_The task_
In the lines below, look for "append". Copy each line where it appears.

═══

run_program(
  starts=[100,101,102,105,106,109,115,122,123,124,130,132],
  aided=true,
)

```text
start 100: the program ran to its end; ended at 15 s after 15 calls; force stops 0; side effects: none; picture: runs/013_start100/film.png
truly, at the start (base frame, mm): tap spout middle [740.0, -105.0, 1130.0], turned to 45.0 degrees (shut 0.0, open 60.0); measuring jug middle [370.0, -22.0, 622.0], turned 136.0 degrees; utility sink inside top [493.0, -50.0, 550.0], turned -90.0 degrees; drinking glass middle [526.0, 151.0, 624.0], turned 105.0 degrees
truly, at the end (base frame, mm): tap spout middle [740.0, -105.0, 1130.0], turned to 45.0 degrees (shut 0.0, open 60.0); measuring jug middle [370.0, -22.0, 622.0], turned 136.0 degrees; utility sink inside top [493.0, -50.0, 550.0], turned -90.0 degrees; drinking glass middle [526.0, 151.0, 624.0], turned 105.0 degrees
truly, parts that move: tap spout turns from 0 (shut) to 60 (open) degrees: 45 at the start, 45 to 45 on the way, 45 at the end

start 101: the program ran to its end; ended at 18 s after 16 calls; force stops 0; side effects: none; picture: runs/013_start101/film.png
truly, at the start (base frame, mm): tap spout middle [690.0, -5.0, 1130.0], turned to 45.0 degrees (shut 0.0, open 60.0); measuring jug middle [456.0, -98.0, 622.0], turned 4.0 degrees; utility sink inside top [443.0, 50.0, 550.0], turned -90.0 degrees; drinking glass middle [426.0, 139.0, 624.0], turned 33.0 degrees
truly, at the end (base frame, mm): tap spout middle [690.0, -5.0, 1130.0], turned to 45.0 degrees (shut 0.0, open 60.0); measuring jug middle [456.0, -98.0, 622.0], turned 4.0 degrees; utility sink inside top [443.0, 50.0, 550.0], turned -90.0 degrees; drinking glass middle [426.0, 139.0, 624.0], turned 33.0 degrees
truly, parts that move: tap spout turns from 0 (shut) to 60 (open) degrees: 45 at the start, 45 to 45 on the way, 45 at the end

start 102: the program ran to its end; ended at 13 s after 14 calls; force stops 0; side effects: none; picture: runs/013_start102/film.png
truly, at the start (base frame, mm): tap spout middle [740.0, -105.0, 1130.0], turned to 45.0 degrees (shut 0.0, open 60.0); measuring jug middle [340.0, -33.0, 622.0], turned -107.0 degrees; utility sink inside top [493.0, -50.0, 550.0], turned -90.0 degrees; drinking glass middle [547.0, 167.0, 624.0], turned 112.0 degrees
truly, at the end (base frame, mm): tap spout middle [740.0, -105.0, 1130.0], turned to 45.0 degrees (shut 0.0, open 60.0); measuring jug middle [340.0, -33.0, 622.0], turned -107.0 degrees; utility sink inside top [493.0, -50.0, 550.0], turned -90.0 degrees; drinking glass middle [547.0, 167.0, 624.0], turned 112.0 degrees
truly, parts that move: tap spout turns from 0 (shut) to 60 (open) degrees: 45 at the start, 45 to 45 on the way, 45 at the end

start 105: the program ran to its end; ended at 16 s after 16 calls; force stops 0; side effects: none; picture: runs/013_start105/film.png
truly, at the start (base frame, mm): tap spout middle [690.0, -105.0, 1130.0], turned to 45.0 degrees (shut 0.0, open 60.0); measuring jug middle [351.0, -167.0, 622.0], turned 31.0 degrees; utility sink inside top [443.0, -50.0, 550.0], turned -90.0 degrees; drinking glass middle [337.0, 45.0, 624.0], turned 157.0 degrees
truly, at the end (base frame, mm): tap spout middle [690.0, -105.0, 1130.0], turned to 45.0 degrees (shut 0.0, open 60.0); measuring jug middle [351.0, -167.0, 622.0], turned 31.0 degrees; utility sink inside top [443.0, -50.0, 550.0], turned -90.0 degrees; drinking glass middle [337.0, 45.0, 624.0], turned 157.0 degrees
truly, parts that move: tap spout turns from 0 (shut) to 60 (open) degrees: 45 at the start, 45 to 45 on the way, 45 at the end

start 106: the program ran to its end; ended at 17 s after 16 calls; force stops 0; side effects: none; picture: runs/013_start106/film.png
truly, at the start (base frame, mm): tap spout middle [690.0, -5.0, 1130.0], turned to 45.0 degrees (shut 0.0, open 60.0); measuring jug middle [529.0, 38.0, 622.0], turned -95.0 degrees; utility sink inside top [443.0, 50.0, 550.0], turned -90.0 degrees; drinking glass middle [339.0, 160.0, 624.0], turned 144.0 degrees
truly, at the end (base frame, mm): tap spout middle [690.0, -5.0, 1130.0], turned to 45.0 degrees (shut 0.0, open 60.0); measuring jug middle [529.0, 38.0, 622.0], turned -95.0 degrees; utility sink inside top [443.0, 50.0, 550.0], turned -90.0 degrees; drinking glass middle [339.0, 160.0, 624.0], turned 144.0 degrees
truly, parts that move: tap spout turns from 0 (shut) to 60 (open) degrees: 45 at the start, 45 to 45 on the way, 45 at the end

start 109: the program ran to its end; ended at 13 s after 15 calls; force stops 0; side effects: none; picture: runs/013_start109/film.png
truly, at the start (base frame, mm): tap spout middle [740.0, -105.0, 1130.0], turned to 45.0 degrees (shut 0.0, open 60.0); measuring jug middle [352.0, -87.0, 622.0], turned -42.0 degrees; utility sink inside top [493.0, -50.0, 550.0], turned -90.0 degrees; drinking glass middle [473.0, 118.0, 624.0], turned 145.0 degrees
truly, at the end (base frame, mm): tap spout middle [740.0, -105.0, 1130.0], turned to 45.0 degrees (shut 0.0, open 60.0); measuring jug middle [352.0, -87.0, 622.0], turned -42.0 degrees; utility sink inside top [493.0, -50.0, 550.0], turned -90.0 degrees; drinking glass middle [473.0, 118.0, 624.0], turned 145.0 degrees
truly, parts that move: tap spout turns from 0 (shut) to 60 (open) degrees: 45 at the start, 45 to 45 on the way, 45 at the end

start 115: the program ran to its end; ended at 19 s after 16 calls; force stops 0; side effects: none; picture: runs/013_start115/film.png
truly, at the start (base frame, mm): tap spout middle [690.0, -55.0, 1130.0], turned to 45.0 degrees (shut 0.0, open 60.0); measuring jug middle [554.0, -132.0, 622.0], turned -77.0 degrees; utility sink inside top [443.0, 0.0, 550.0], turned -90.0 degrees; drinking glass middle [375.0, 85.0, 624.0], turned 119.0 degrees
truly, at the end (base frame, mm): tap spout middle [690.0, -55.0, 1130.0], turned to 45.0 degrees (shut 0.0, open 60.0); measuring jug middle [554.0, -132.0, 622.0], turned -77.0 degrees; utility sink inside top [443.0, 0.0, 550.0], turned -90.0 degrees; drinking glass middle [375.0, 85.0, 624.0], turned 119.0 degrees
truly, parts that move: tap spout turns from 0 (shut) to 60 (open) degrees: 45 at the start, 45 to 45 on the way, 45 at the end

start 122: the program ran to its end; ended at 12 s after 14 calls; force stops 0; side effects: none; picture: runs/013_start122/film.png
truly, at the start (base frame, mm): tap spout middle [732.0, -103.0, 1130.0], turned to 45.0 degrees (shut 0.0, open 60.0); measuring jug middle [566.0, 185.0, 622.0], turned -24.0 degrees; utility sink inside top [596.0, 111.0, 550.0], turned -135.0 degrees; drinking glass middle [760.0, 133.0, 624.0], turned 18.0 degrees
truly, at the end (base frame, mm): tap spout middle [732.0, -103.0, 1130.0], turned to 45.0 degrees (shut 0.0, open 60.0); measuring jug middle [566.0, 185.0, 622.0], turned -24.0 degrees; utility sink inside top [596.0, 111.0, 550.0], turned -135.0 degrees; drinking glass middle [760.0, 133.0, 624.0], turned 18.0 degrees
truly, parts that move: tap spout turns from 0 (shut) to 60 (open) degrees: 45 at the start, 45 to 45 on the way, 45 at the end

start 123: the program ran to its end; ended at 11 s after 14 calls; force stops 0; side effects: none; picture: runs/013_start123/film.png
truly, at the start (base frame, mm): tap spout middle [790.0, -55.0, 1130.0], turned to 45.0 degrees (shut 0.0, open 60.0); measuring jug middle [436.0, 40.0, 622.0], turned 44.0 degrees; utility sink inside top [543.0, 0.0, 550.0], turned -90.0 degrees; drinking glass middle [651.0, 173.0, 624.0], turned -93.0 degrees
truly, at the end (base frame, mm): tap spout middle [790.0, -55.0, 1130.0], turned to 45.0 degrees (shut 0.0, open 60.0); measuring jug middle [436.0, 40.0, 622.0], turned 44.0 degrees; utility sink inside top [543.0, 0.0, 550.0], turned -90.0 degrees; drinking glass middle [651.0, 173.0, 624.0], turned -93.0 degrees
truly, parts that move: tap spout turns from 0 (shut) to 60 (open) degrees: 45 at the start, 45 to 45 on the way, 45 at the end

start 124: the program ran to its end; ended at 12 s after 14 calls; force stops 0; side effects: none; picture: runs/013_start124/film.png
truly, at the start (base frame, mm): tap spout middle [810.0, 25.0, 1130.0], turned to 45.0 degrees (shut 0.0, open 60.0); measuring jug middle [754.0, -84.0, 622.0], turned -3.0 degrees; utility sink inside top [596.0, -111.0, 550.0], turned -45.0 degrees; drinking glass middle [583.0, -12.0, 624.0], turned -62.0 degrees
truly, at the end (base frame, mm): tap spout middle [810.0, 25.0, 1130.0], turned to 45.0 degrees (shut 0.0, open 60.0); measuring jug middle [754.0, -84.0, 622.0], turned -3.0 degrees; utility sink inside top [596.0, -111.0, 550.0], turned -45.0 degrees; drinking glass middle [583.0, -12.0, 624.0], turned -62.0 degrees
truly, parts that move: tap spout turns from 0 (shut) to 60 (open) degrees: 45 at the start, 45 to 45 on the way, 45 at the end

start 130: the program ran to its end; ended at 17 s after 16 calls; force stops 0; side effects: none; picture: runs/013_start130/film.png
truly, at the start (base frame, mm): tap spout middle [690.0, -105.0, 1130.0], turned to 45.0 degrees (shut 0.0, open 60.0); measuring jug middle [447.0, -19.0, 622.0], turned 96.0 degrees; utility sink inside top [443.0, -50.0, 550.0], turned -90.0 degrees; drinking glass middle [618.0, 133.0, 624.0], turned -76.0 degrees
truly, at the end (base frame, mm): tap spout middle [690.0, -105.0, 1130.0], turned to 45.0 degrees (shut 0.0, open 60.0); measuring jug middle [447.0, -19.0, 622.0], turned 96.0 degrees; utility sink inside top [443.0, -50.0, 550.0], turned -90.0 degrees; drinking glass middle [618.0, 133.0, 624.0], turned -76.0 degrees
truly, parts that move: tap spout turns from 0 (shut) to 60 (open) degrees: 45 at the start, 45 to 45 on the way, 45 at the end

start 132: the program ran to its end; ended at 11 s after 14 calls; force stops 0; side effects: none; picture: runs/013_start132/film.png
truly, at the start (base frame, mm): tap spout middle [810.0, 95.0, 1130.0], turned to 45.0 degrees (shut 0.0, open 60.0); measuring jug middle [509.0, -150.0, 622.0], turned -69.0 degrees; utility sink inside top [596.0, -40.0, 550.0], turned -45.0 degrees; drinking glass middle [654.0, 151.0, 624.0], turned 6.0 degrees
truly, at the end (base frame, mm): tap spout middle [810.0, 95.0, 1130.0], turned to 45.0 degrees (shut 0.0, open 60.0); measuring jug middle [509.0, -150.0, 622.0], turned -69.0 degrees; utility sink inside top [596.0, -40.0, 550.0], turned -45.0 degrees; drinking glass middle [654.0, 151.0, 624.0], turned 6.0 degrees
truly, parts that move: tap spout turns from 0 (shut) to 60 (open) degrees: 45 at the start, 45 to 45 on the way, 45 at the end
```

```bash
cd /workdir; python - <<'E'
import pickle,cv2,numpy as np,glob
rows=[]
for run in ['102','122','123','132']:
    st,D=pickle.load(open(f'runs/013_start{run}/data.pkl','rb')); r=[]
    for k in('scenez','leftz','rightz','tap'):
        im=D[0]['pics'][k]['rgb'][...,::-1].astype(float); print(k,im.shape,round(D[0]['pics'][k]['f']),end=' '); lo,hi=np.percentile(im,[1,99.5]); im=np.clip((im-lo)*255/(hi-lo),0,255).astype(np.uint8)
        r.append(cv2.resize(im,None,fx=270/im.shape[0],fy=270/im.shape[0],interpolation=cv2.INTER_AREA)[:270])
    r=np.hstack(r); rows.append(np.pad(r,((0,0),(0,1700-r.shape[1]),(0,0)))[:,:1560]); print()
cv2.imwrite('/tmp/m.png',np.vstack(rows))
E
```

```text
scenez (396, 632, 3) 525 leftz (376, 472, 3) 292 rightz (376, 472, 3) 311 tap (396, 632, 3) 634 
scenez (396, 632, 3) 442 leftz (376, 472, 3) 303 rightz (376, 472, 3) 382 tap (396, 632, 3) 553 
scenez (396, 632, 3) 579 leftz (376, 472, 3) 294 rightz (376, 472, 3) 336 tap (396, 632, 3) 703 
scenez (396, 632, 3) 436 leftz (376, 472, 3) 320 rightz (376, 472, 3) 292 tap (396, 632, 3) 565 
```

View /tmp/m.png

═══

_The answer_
        r.append(cv2.resize(im,None,fx=270/im.shape[0],fy=270/im.shape[0],interpolation=cv2.INTER_AREA)[:270])
    r=np.hstack(r); rows.append(np.pad(r,((0,0),(0,1700-r.shape[1]),(0,0)))[:,:1560]); print()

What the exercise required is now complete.